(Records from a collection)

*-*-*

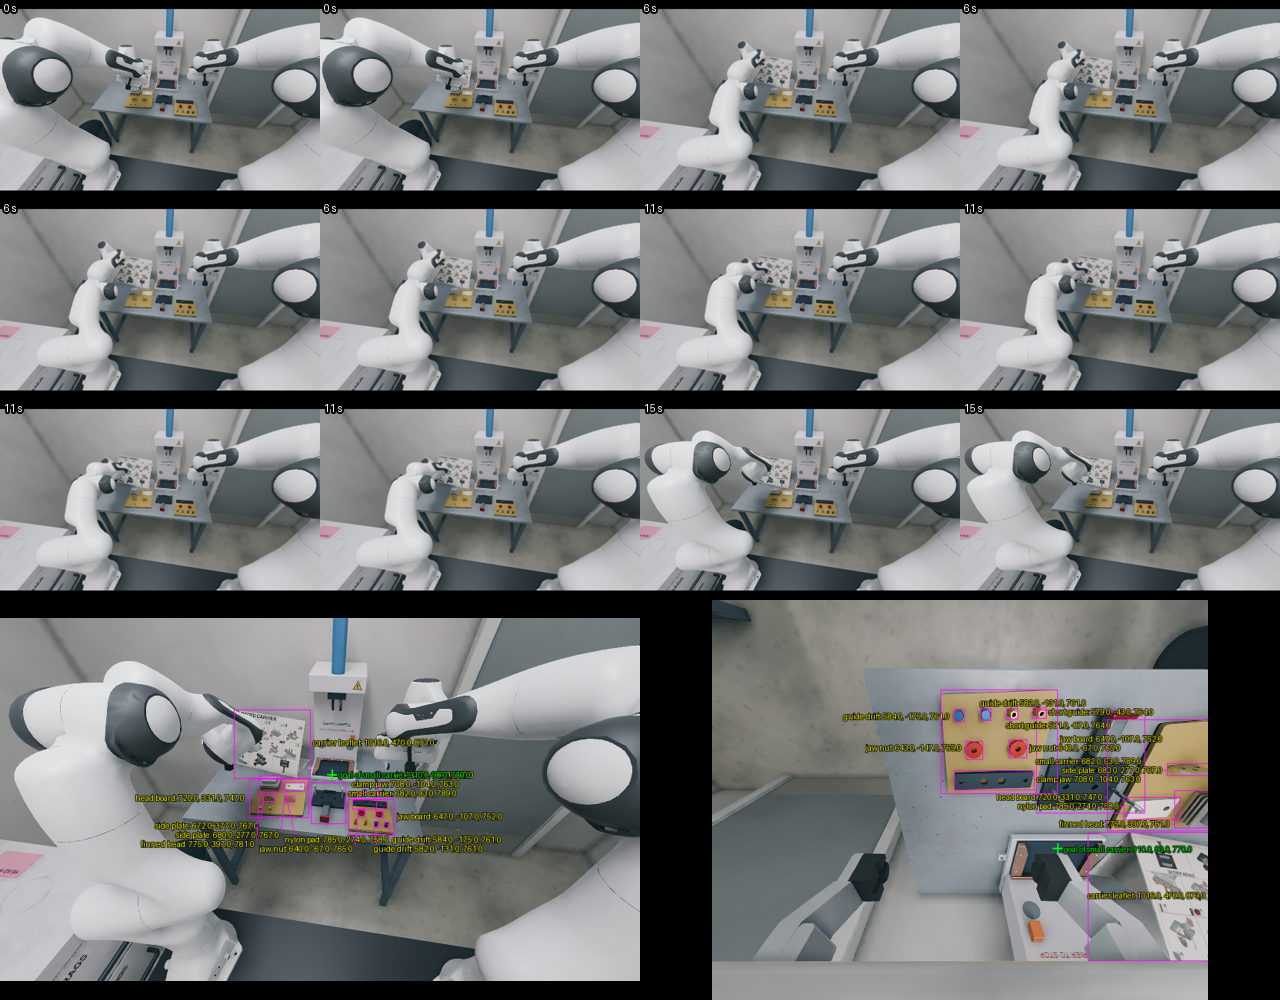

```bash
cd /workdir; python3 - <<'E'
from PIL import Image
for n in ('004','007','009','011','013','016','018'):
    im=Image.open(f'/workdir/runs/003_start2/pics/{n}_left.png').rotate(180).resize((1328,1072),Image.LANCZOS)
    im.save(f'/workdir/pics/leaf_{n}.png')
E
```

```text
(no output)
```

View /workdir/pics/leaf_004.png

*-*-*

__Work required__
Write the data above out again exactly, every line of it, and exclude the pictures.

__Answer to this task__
```bash
cd /workdir; python3 - <<'E'
from PIL import Image
for n in ('004','007','009','011','013','016','018'):
    im=Image.open(f'/workdir/runs/003_start2/pics/{n}_left.png').rotate(180).resize((1328,1072),Image.LANCZOS)
    im.save(f'/workdir/pics/leaf_{n}.png')
E
```

```text
(no output)
```

View /workdir/pics/leaf_004.png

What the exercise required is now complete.